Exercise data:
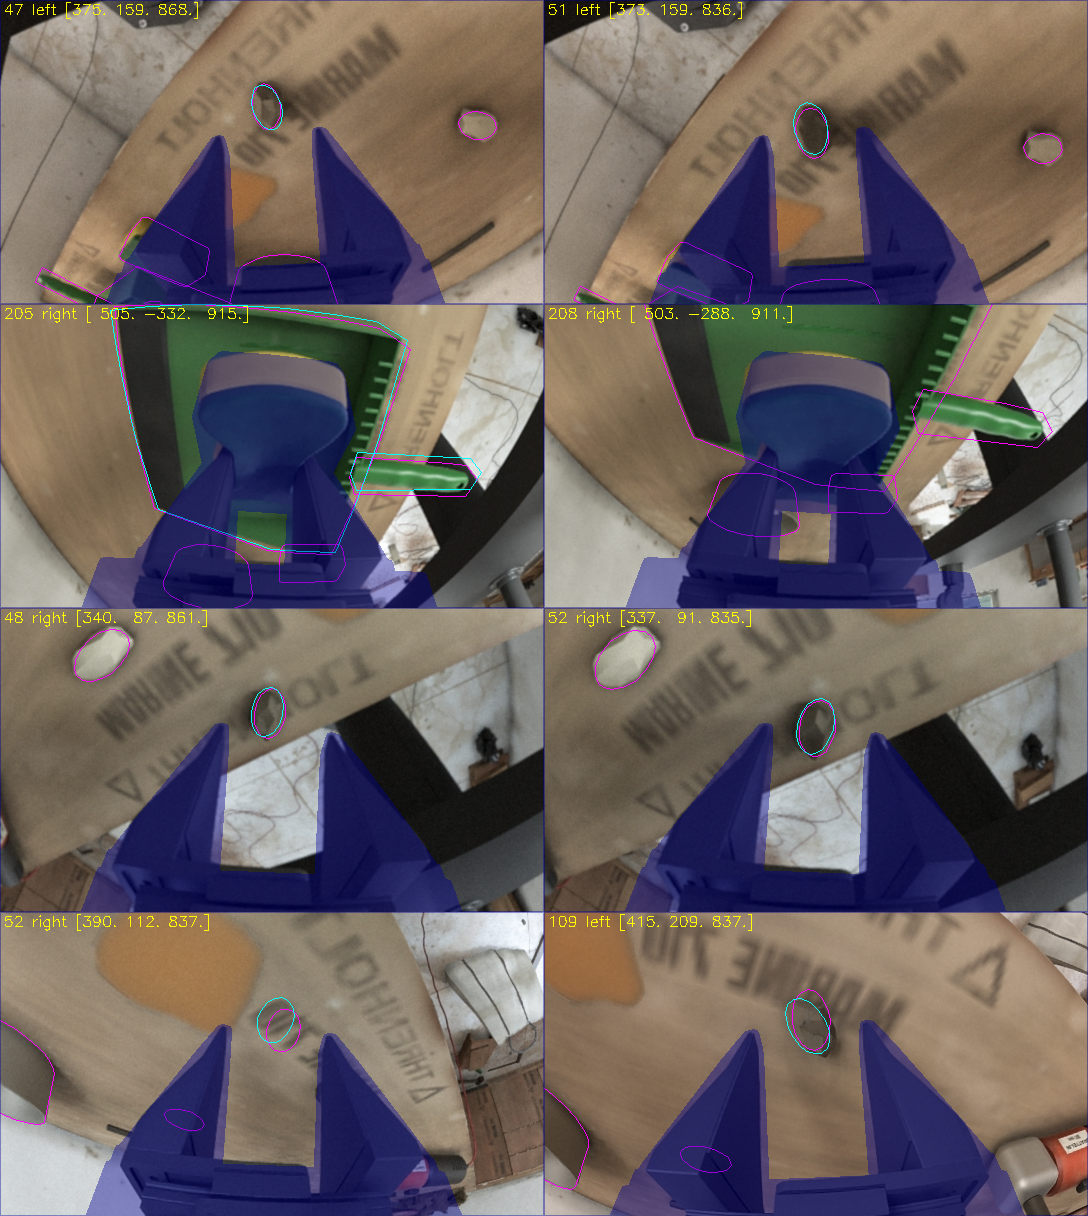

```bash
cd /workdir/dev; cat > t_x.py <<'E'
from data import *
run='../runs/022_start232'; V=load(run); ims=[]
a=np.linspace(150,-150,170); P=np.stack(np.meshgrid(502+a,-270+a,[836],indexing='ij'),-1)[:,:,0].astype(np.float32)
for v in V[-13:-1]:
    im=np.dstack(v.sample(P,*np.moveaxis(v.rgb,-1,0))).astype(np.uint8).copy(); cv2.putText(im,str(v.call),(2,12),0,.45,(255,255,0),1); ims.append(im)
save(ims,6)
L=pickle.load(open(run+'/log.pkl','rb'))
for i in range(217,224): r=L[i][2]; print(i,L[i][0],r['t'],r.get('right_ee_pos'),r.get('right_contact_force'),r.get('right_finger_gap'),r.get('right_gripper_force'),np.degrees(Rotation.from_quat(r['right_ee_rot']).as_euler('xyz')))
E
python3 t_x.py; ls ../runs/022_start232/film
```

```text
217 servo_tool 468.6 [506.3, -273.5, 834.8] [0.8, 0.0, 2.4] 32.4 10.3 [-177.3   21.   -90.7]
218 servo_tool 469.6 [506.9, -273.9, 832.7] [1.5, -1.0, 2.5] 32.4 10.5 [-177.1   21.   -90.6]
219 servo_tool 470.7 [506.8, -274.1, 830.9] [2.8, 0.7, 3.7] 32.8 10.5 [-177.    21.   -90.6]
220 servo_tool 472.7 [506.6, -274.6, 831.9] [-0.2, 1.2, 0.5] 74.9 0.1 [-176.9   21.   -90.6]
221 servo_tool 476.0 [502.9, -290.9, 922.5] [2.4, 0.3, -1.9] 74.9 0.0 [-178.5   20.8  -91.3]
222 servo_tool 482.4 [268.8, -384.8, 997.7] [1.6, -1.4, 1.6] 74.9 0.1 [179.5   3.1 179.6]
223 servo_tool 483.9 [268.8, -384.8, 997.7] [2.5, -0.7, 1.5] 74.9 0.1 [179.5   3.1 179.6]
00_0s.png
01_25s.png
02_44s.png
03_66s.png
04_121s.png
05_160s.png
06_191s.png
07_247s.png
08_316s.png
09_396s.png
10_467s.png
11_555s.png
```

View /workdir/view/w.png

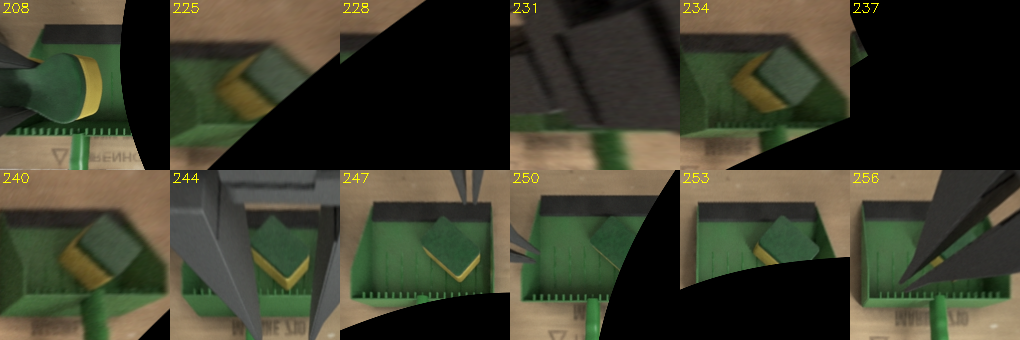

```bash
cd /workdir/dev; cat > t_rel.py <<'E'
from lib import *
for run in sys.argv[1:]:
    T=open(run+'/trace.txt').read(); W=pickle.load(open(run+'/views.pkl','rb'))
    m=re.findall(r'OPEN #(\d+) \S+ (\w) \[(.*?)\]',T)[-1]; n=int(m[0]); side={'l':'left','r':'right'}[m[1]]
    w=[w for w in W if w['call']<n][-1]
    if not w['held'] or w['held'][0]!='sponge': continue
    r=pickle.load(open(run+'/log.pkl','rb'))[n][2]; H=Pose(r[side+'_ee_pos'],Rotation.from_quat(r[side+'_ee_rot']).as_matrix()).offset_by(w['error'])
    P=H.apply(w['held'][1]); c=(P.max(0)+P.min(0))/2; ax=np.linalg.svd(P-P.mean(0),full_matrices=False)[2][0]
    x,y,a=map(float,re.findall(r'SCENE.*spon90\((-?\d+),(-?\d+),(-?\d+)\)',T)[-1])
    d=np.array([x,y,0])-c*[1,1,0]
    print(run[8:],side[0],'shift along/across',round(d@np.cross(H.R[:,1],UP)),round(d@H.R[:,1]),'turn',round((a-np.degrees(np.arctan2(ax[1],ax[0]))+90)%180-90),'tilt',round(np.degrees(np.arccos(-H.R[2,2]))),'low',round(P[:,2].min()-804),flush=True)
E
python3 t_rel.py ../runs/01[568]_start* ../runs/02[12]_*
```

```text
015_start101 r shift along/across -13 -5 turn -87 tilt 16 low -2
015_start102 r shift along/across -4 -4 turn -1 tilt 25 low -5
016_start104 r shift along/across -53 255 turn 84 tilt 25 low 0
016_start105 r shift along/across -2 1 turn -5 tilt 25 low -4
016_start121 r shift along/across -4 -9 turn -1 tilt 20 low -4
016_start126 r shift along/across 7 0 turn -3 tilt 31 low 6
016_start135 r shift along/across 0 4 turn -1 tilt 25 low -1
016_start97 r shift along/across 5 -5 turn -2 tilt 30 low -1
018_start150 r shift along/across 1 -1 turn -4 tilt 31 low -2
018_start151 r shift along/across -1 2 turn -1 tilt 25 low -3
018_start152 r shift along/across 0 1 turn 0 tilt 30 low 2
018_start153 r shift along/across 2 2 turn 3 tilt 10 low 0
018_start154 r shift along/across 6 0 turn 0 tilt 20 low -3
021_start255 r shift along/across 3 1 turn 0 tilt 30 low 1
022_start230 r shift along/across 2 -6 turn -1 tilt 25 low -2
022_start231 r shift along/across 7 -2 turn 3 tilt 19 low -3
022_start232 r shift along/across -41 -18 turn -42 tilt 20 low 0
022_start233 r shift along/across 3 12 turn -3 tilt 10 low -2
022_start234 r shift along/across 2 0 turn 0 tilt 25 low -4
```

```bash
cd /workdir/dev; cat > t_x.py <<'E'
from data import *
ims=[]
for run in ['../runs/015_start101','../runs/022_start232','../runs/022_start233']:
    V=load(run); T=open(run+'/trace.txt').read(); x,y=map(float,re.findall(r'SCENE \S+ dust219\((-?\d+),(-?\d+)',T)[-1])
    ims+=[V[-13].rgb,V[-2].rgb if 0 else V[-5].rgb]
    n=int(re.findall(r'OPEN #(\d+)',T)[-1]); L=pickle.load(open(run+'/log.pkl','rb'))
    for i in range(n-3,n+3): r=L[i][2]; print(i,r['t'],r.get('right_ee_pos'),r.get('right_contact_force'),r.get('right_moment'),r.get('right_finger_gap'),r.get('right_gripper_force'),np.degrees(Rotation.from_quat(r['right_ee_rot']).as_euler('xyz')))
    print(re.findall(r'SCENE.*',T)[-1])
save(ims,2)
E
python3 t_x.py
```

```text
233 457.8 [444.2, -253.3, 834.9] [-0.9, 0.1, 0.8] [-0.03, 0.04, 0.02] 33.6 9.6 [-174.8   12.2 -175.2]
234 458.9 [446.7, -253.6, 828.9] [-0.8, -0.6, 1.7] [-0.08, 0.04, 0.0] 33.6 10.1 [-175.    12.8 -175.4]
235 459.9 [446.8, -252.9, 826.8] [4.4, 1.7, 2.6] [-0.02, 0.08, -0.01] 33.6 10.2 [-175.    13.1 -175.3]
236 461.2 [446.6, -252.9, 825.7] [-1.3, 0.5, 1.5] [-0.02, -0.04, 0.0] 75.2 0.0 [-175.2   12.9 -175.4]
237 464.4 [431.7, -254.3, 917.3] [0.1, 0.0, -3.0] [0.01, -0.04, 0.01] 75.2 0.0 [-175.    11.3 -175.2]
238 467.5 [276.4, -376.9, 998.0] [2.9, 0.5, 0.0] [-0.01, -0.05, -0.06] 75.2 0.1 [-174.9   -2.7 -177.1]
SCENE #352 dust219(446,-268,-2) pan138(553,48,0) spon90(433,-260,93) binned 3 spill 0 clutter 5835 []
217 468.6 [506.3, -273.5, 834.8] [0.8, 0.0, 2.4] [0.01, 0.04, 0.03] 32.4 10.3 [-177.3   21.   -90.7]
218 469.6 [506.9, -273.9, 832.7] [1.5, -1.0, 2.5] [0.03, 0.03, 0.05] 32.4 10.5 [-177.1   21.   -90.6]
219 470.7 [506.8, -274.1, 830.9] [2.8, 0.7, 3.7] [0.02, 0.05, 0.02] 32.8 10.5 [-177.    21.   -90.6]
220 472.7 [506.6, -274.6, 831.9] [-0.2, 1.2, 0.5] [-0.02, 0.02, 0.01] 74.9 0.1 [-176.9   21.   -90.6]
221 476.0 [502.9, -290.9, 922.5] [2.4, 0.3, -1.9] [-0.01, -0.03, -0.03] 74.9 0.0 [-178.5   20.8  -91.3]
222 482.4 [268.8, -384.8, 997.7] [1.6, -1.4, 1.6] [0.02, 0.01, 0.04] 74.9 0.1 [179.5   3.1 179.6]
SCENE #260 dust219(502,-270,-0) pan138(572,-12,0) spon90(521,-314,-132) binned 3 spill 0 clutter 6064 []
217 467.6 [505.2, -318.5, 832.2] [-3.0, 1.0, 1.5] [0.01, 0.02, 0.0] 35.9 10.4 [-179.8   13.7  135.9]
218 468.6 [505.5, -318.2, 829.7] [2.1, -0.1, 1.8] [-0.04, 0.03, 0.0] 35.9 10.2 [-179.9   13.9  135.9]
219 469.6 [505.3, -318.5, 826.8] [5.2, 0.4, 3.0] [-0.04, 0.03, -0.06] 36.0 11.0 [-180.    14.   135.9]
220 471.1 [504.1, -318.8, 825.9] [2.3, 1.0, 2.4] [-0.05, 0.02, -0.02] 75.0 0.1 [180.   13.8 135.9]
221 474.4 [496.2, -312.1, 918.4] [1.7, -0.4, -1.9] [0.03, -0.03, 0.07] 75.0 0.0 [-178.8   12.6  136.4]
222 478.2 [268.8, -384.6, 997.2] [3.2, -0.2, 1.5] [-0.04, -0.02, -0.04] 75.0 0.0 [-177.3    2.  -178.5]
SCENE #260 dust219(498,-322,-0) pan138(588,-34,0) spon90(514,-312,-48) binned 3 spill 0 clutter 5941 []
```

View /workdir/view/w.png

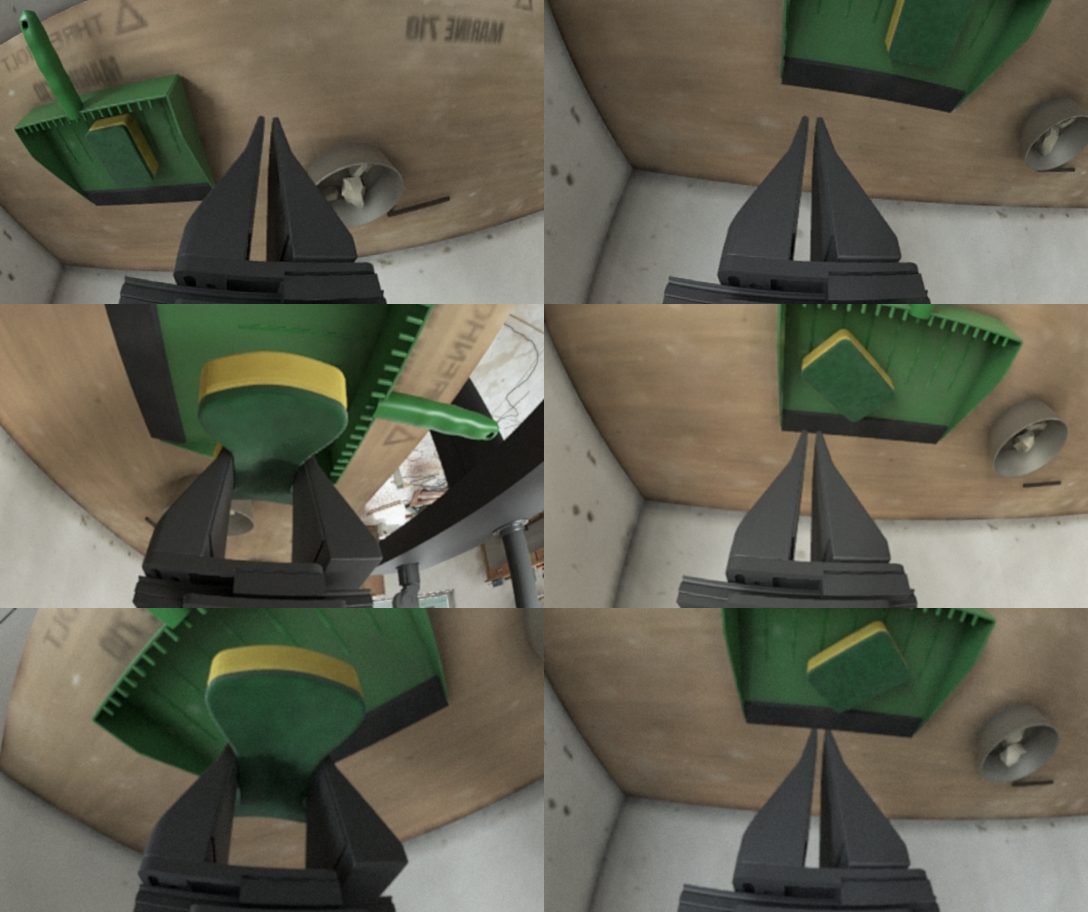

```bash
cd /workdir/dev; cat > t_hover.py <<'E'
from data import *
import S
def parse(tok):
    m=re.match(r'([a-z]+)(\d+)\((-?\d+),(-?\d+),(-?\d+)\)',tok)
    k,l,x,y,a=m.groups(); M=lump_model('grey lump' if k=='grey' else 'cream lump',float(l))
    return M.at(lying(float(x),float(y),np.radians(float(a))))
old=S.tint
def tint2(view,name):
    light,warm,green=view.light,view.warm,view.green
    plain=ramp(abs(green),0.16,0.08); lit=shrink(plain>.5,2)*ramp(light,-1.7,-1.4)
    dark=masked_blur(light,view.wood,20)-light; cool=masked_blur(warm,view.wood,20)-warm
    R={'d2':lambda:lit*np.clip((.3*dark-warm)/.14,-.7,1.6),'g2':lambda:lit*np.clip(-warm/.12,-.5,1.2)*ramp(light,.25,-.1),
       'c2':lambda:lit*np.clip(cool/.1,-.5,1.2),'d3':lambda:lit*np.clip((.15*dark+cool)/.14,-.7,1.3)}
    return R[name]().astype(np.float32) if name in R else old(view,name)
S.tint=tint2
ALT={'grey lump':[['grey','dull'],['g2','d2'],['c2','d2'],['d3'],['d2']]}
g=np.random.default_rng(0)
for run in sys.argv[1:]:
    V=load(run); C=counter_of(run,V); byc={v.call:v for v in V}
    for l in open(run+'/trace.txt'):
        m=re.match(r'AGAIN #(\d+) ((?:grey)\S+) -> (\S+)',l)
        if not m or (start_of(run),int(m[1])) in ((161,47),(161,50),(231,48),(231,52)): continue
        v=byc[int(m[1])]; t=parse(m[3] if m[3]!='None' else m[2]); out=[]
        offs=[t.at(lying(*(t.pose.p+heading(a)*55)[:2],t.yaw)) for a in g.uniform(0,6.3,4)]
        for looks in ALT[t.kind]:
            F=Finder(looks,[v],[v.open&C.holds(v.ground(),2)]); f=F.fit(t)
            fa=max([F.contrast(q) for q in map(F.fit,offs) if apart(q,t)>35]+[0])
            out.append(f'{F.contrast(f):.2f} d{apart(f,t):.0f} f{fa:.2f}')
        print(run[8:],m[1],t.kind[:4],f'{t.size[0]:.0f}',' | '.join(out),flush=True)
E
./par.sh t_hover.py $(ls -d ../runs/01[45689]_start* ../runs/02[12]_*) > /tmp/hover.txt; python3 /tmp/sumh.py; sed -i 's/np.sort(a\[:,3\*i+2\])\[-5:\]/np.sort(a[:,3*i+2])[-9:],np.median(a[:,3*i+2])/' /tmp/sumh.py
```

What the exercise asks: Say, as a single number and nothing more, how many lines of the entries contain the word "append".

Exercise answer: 2